I see the red/blue problem discussed extensively elsewhere in this sub as
A test of your ability to make a rational choices,
given your ethical priority, and
what you believe about other people.
Conceptualizing the problem this way permits differentiating between 5 subgroups who might exercise one of the two possible options, as summarized in the table below:
| Ethical Priority | Belief about others | Aspirational Choice | Actual Choice |
|---|---|---|---|
| Duty to others | Red will win | Blue | Hard Blue |
| Duty to others | Blue will win | Blue | Soft Blue |
| Duty to others | Red will win | Blue | Reluctant Red |
| Duty to self | Blue will win | Red | Soft Red |
| Duty to self | Red will win | Red | Hard Red |
The five groups are:
1. Hard Blue: They are willing to literally stake their life on their choice because they expect the outcome not to be in their favor and press blue anyway.
2. Soft Blue: They feel the duty to others is compelling enough for them to press blue, but they are comforted by the expectation that this choice will likely not cost them their life.
3. Reluctant Red: They feel the duty others as a priority, but their expectation that red will win and thereby cause them to lose their life compels them to reluctantly press red, in contradiction to their ethical priority.

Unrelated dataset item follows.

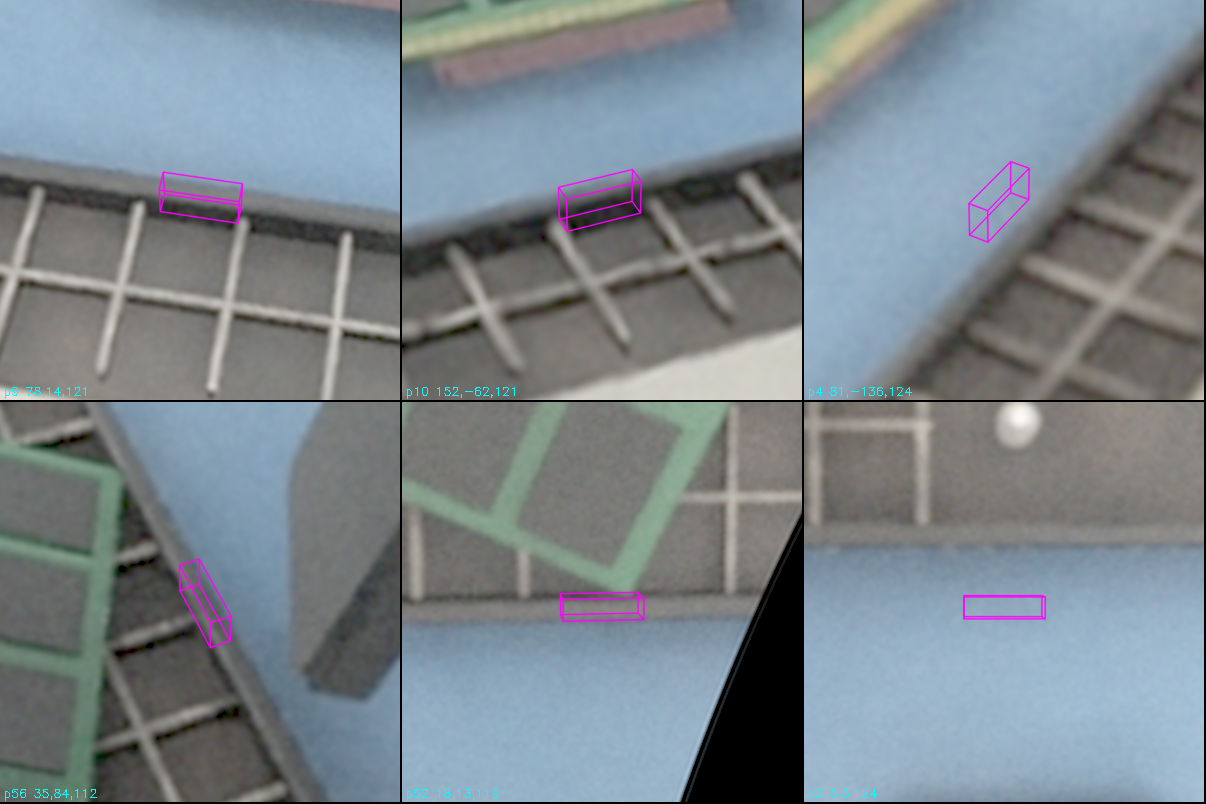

4. Soft Red: They feel the duty to self as a priority, but are also comforted by the expectation that they won't bear any culpability for any other persons death.
5. Hard Red: They feel the duty to self as the overriding priority, and tend to either compartmentalize the outcome they expect or frame it
A few remarks on these subgroups, based on my observations of discussions on this topic:
a. The "hard" subgroups for each color tend to be the most "ideological" about their choices: they tend to be the most likely to regard pressers of the other button with animosity, they are most likely to commit the reverse is-ought fallacy ("because of my ethical priorities, x ought to be the case, therefore x is the case") or other faulty arguments, they tend to be the ones who have the most difficulty in relating to people who press the other button, and they are more likely to trivialize this problem by focusing on only a single aspect, which is, not coincidentally, that aspect that supports their view.
b. The reluctant reds, acting against their ethical priority, constitute the key subgroup which poses a danger of failure to coordinate an outcome that ensures that blue wins
c. the 'soft" subgroups are the most "comfortable" ones because their ethical priorities are not actually tested by their epistemological beliefs.
My hope is that this brief analysis can help further elucidate this problem a bit further. Above all, my goal is to help people, no matter what color they choose, to better understand and empathize with the choosers of the other color. We need to get serious about fighting division, polarization and tribalism.